Shit has been bananas even as it creeps along at a narcoleptic snail's pace.

I am back from my yearly sojourn to Chicago's Pitchfork Music Festival, and its attendant 5-day bender. Here's my stolen press pass.

It scored me exactly 1 (one) free Fuze. I had to walk up to the press tent, wearing my stolen press pass, and walk up to the tables full of press-type people, and reach under the table into a bucket full of ice. I was just loaded enough to have the requisite bravery, but I also crept past that point of loadedness into the jittery, delusionally hyperselfconscious loadedness that makes you think every time you do something wrong SWAT is going to crash in through the windows and Mace you in the nuts. It's the first thing I've stolen in a while -- since I didn't actually steal the press pass, somebody else stole it and then gave it to me, and that shit don't count -- and, all things considered, a Fuze was the perfect choice. I got my heartrate up -- especially when I made eye contact with the pretty girl in a staff shirt who I thought was going to bust me, which brought back blood-curdling memories of the time I spray-painted "Center School Sucks" on the brick facade of my elementary school, and then was caught by a lady teacher because I wore cowboy boots and skidded on some gravel during my getaway -- and then I soothed myself with an icy, fruity, absolutely free beverage. Why am I not sorry? Because they stopped selling three-day passes, which "sold out," so I had to buy passes for all three days separately, which came all connected, almost as if they were a single, three-day ticket. So, if you want to get technical, that Fuze ended up costing somewhere in the neighborhood of $40, which means Pitchfork should get down on its knees and kiss my Mace-burned balls. Though, a photographer friend did steal me quite a bit of beer from the backstage area. So maybe it's a wash. After drinking said beer, I was drunk, which caused me to do things like try to take candid shots of unsuspecting girls who I thought may or may not have been pretty and were walking ahead of me towards the train. The result is a surprisingly realistic depiction of what I felt like after seeing Animal Collective (and drinking free beer).
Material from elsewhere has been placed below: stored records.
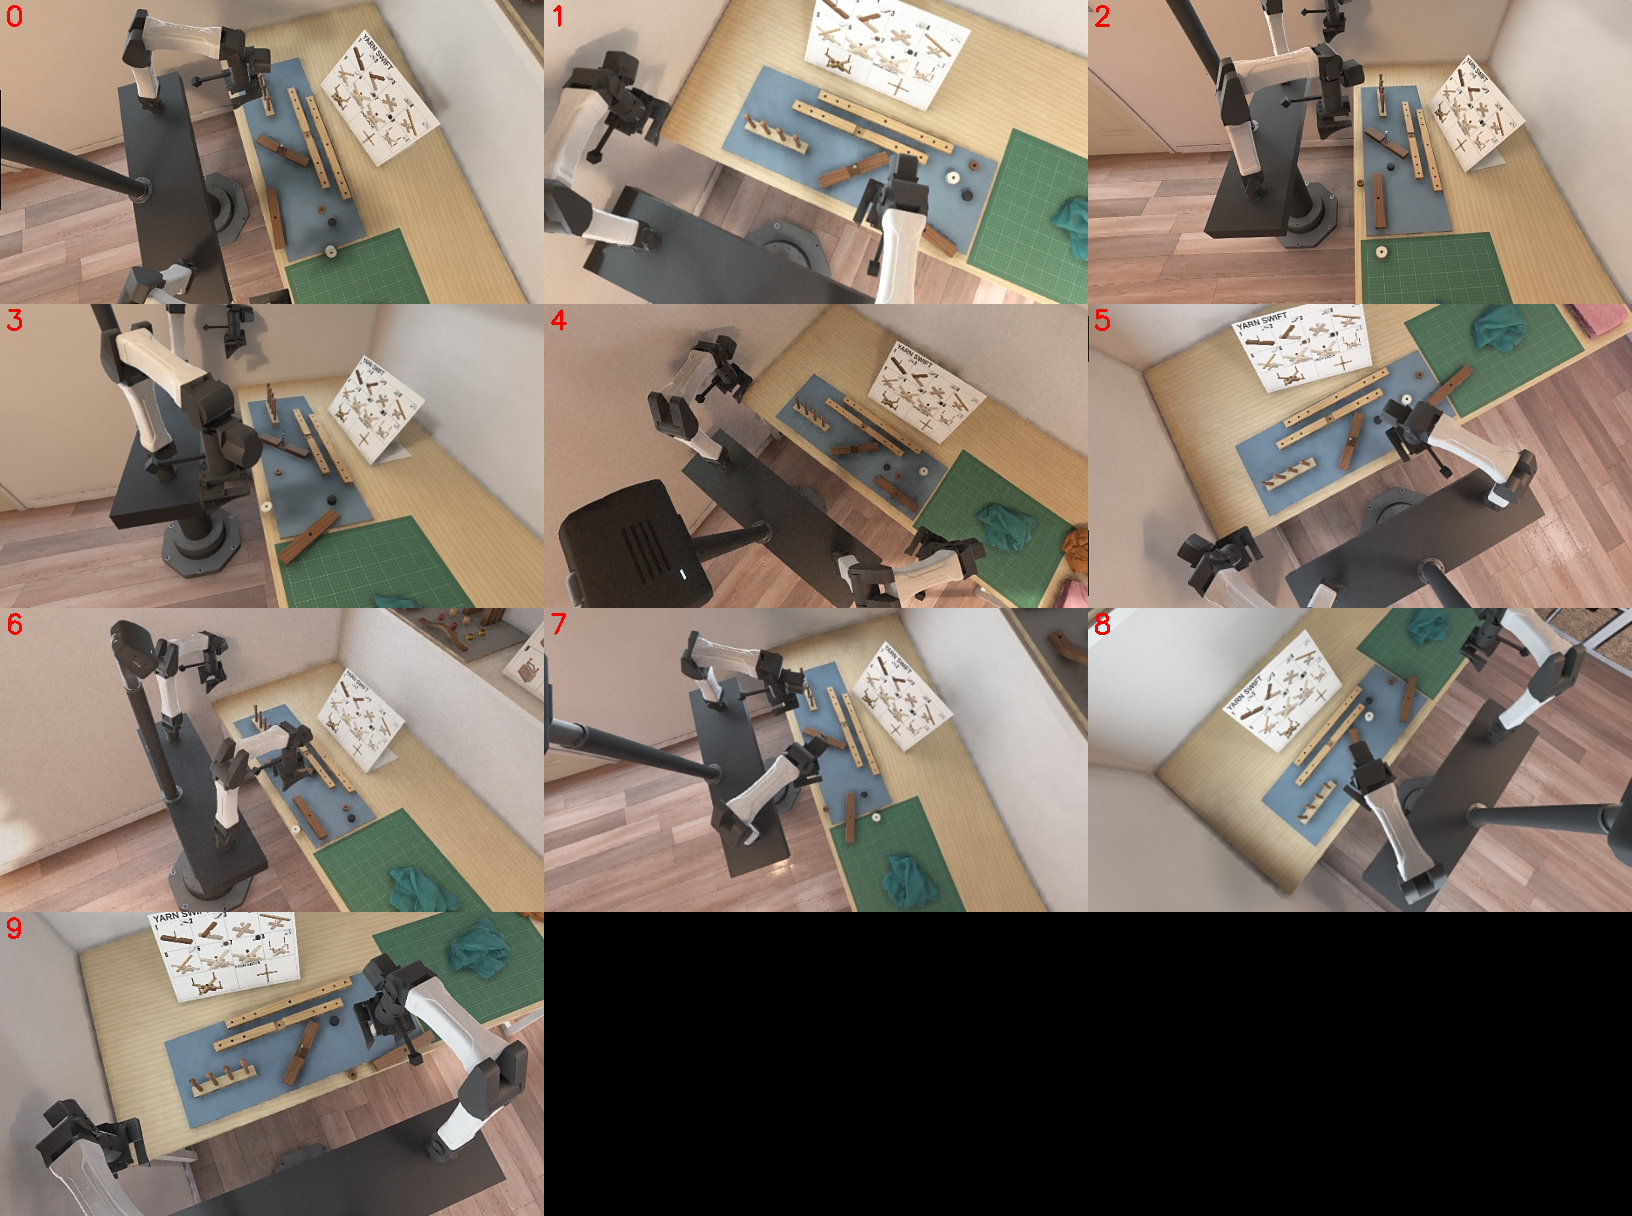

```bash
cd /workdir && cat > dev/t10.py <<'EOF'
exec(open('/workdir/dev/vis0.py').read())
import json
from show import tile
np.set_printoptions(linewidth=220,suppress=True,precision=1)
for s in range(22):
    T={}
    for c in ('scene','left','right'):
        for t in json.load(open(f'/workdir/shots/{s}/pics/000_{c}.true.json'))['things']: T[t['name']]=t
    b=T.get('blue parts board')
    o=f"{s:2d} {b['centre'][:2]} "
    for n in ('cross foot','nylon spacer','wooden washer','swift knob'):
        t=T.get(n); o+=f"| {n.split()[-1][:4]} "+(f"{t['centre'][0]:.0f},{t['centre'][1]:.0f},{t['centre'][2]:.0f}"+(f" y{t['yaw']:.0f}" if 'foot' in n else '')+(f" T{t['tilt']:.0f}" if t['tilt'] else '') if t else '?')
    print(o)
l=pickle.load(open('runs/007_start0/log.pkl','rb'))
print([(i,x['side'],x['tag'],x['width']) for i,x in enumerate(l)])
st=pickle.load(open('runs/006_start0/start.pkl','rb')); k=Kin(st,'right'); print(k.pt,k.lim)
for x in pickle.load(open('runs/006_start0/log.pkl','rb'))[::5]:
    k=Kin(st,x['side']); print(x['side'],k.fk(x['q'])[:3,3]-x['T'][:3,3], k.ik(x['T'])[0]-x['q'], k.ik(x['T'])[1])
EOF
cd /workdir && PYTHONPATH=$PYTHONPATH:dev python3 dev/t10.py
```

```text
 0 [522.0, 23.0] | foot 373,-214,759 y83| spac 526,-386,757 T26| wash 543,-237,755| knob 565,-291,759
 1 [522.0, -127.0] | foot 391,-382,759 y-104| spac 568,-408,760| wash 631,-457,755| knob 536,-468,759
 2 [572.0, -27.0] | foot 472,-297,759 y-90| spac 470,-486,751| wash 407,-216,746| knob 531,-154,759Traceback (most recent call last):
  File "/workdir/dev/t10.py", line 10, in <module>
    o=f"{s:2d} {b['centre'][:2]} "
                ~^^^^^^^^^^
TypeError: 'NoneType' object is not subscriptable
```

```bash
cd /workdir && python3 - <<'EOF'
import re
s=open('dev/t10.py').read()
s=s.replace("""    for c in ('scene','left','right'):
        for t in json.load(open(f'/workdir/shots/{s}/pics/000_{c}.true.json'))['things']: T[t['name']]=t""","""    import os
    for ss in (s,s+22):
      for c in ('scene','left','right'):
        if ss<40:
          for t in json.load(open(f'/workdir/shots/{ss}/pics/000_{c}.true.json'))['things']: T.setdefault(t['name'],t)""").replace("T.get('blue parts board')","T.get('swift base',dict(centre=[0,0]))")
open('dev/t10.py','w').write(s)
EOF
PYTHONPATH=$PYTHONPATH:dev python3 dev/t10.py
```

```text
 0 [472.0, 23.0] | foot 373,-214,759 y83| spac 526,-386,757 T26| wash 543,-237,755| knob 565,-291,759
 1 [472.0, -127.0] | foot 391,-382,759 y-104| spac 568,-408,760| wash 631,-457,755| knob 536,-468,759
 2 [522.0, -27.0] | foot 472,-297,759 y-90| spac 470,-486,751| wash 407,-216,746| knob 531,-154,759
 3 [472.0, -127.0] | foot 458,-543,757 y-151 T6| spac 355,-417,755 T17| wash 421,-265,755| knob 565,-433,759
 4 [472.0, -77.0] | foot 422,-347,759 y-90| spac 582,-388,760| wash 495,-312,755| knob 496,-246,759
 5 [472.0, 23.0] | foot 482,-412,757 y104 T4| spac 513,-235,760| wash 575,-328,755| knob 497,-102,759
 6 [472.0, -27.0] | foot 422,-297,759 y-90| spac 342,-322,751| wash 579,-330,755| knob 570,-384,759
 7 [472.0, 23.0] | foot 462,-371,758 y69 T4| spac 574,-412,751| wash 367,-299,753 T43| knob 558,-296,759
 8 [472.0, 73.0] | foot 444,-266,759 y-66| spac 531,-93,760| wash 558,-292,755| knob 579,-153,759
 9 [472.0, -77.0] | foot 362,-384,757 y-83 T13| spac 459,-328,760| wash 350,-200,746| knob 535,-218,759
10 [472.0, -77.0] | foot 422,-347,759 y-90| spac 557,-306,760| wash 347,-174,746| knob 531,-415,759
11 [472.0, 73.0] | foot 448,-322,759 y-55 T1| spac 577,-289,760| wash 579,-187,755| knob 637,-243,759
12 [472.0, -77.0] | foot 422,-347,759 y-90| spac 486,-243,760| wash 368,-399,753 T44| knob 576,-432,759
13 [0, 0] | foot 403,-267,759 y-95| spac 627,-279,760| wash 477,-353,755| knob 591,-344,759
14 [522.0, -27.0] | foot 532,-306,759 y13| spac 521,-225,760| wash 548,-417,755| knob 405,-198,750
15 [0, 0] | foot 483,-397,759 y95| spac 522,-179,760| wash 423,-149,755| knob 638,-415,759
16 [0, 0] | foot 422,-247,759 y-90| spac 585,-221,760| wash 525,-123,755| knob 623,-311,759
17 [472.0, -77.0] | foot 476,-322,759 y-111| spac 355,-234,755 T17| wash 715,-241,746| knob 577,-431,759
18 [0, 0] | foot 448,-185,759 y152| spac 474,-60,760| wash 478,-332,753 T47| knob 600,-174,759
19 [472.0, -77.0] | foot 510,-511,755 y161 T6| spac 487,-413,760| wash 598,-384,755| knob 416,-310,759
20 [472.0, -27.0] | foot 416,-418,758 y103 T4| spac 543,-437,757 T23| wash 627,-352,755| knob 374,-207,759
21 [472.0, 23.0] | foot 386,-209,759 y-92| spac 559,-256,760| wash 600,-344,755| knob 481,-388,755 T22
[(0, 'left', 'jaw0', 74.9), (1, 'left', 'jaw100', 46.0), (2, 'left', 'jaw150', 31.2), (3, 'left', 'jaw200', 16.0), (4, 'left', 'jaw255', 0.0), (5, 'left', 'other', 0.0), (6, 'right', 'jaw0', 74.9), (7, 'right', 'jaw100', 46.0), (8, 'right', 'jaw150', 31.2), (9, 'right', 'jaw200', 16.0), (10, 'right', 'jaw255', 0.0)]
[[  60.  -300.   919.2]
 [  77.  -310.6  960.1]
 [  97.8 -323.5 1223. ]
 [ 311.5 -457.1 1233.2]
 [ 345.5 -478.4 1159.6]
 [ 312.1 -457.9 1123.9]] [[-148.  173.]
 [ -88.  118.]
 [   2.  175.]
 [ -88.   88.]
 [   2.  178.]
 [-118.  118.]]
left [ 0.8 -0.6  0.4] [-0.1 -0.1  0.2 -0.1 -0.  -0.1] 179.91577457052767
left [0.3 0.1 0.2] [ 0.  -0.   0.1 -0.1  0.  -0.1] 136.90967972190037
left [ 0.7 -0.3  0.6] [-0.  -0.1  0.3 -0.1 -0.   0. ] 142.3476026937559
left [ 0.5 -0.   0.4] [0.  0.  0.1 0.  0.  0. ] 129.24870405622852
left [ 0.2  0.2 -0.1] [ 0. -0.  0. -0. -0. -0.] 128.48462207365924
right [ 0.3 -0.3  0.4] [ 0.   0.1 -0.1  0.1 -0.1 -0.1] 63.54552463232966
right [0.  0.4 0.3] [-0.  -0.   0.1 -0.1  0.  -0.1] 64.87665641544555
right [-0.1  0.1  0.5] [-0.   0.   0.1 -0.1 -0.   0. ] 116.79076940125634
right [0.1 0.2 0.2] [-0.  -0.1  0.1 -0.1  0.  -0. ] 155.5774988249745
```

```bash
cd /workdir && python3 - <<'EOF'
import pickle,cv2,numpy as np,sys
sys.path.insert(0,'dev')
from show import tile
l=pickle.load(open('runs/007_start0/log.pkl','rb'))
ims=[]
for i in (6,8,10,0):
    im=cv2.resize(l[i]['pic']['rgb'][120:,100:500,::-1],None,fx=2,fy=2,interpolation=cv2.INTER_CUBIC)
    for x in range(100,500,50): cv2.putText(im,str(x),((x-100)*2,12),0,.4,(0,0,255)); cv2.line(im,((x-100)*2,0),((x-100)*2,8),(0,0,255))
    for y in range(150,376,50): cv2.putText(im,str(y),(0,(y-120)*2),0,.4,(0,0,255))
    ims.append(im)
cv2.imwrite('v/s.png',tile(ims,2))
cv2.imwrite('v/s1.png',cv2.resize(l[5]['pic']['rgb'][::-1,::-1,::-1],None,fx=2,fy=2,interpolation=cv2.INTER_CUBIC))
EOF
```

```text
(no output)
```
This is the only one I took, because an overpowering wave of creepiness washes over you when you take a picture like this. You look at yourself, and you say "Really? Really?"

I'm going to try to start writing more short posts. I've been psyching myself out with the blog lately, looking at it as a commitment. And the thing in the world I least like to perform are commitments. So I am artificially cutting this one short, with the best intentions.